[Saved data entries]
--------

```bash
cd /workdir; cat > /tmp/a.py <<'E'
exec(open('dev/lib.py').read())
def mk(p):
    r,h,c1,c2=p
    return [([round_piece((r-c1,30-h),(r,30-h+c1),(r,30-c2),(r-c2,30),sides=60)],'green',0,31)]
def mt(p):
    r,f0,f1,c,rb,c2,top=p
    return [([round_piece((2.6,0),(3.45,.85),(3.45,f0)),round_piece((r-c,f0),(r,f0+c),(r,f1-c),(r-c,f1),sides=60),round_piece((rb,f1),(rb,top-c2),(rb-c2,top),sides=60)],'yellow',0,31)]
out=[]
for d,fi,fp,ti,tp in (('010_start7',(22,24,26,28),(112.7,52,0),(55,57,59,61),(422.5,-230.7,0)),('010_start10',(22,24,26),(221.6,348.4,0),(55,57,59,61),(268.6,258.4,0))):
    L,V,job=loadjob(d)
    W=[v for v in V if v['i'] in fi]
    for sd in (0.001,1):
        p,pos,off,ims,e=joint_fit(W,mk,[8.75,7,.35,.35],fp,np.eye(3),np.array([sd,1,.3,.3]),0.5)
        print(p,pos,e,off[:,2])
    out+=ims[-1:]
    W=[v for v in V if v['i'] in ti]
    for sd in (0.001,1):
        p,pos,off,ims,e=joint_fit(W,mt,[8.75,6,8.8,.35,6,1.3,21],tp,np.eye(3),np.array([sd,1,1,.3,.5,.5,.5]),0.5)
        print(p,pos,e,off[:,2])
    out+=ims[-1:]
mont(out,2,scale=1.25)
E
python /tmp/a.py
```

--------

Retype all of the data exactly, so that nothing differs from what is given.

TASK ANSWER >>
```bash
cd /workdir; cat > /tmp/a.py <<'E'
exec(open('dev/lib.py').read())
def mk(p):
    r,h,c1,c2=p
    return [([round_piece((r-c1,30-h),(r,30-h+c1),(r,30-c2),(r-c2,30),sides=60)],'green',0,31)]
def mt(p):
    r,f0,f1,c,rb,c2,top=p
    return [([round_piece((2.6,0),(3.45,.85),(3.45,f0)),round_piece((r-c,f0),(r,f0+c),(r,f1-c),(r-c,f1),sides=60),round_piece((rb,f1),(rb,top-c2),(rb-c2,top),sides=60)],'yellow',0,31)]
out=[]
for d,fi,fp,ti,tp in (('010_start7',(22,24,26,28),(112.7,52,0),(55,57,59,61),(422.5,-230.7,0)),('010_start10',(22,24,26),(221.6,348.4,0),(55,57,59,61),(268.6,258.4,0))):
    L,V,job=loadjob(d)
    W=[v for v in V if v['i'] in fi]
    for sd in (0.001,1):
        p,pos,off,ims,e=joint_fit(W,mk,[8.75,7,.35,.35],fp,np.eye(3),np.array([sd,1,.3,.3]),0.5)
        print(p,pos,e,off[:,2])
    out+=ims[-1:]
    W=[v for v in V if v['i'] in ti]
    for sd in (0.001,1):
        p,pos,off,ims,e=joint_fit(W,mt,[8.75,6,8.8,.35,6,1.3,21],tp,np.eye(3),np.array([sd,1,1,.3,.5,.5,.5]),0.5)
        print(p,pos,e,off[:,2])
    out+=ims[-1:]
mont(out,2,scale=1.25)
E
python /tmp/a.py
```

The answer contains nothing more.